Он раздевался до трусов — трусы были тогда у всех длинные, тёмно-серые, сатиновые — и заходил в пруд — тот пруд, что за Московскими воротами у ограды делянок Всесоюзного института растениеводства, где трудились мои родители. Странный Саша (а может — все мы странные, если дадим себе волю) медленно шёл в воду — слизь на дне скользила, поднимались и лопались в тёмной торфяной воде светлые пузыри. Саша, двигаясь всё медленнее, затаив дыхание, заходил в пруд ровно настолько, чтобы нижний край его трусов был абсолютно вровень с поверхностью воды — и в то же время — не касался бы её! Он стоял в счастливом оцепенении, словно скульптор, создавший шедевр — приближение даже миллиметровой волны, неизбежной даже и в таком тихом водоёме, как этот, заставляло его с восторженно-испуганным криком слегка отскакивать, но как можно ближе… чтобы вот-вот!.. Занятие это было для него несравнимым ни с чем — по крайней мере, в те годы, — не знаю, чем он увлекается сейчас. Ранним утром, когда лежали на мокром песке тихие тени от сирени, он заходил за мной с таинственным видом, и я, покорно и даже преувеличенно копируя его таинственность, ничего не говоря — разве можно об этом говорить? — следовал за ним. Мы подходили к тихому утреннему пруду, молча раздевались — и я, как настоящий друг, шёл в воду рядом с ним, но слегка отставая, моя неквалифицированная неточность могла испортить всё таинство — я это понимал. Категорически запретным — и потому особенно сладким для него — было нарушение правил — замочение трусов, благодаря непредвиденной игре стихий, на сантиметр или полтора… Сколько волнений, вскриков было тогда!
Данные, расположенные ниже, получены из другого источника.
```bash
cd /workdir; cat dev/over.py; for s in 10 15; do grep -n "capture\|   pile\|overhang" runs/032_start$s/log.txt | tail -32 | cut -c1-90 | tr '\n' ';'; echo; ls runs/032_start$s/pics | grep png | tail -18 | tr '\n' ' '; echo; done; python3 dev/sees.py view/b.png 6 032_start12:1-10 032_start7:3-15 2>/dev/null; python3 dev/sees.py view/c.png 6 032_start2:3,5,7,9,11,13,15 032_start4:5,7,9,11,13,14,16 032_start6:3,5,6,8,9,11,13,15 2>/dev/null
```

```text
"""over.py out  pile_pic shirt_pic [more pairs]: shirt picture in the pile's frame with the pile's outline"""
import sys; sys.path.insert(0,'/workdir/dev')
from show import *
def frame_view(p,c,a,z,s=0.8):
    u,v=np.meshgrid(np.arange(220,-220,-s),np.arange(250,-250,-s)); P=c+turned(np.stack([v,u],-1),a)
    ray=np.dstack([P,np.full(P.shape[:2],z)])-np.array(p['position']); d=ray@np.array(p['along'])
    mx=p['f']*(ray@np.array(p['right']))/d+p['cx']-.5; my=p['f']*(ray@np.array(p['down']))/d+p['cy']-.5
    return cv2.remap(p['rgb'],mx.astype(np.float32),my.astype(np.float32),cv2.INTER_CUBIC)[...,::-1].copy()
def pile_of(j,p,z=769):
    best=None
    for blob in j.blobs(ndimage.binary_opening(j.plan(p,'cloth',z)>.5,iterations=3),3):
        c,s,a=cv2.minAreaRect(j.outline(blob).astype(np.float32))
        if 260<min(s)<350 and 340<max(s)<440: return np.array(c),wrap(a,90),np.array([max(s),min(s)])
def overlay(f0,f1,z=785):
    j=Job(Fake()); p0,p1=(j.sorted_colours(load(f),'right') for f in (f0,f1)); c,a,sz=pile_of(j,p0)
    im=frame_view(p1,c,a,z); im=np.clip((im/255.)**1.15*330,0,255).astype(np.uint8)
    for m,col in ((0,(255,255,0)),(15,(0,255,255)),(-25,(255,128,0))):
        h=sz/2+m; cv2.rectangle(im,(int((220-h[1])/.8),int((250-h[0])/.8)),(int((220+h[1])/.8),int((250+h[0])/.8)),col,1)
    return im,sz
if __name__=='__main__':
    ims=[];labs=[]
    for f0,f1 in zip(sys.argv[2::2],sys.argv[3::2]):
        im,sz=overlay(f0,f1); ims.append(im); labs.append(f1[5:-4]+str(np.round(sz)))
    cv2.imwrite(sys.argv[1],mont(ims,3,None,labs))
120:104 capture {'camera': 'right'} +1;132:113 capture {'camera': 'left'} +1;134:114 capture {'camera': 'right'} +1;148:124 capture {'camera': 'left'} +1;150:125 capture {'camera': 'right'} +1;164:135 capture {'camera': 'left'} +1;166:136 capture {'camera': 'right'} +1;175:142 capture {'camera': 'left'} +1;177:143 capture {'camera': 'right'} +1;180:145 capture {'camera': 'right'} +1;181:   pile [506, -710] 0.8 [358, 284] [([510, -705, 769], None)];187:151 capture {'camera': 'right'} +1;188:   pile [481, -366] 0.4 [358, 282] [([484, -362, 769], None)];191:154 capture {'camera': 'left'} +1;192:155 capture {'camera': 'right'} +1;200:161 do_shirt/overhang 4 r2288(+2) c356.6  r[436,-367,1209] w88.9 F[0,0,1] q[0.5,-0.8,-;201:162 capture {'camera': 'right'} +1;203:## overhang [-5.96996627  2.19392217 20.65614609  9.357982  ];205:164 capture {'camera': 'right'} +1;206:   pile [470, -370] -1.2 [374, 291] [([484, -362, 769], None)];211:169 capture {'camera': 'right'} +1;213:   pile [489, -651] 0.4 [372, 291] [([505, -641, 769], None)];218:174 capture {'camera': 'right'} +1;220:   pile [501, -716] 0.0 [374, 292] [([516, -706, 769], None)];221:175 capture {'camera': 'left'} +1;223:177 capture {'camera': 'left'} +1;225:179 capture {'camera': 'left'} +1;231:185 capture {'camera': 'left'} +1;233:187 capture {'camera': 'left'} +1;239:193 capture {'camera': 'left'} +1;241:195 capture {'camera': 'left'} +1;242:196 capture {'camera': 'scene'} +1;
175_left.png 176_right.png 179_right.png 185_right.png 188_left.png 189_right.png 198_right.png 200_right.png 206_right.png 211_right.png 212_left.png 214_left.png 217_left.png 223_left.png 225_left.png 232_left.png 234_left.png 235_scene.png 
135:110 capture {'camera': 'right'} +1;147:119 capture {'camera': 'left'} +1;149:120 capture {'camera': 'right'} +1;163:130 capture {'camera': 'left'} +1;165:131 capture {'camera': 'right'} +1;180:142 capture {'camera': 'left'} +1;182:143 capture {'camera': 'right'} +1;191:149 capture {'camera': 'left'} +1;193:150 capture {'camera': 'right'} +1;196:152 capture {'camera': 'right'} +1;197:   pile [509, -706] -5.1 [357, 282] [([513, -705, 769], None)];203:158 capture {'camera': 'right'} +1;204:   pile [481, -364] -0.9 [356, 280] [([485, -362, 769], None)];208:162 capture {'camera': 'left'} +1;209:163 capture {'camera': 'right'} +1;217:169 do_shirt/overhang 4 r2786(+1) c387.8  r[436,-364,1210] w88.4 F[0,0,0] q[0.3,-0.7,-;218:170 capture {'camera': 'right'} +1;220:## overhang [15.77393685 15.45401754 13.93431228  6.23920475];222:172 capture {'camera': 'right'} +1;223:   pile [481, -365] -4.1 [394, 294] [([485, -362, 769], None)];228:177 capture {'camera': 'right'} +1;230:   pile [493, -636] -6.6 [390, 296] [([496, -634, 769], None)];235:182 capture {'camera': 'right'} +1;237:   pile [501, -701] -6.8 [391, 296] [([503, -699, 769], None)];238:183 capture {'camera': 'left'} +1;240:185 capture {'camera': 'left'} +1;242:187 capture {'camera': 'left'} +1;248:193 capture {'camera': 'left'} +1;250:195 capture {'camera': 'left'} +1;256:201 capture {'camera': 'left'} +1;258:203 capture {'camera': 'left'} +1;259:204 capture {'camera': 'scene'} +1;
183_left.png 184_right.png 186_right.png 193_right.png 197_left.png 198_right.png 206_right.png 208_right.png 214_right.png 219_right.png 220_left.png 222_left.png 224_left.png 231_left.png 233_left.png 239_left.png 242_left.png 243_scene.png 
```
— Знаешь, на сколько я сегодня трусы замочил? — тихо говорил он мне, когда мы во время вечерних встреч наших семей наконец уединялись за террасой.
— На сколько?! — заранее испуганный и восхищённый, шёпотом восклицал я.
— На два сантиметра! — поводя глазами, говорил он.
— Да-а-а! — многозначительно говорил я.
— Ты, кстати, единственный человек, с которым можно нормально разговаривать! — как-то вскользь бросил он мне. Не могу сказать, чтобы я почувствовал ликованье. Всё лето я добросовестно и скрупулёзно пытался усвоить важность проблемы, но так её, увы, и не ощутил. Представляю, с каким недоумением, и почти сразу же — с презрением — отнеслись бы к этому его увлечению одноклассники или однодомники — а я старательно и прилежно ходил за ним и даже делал вид, что волнуюсь с ним… И вовсе не оттого, что одинокий любым способом старается удержаться возле другого одинокого, делал я это — просто я с раннего детства почему-то чувствовал, что надо знать странности людей или хотя бы прислушиваться к ним — я почему-то уже знал, что кроме меня это мало кто выдержит.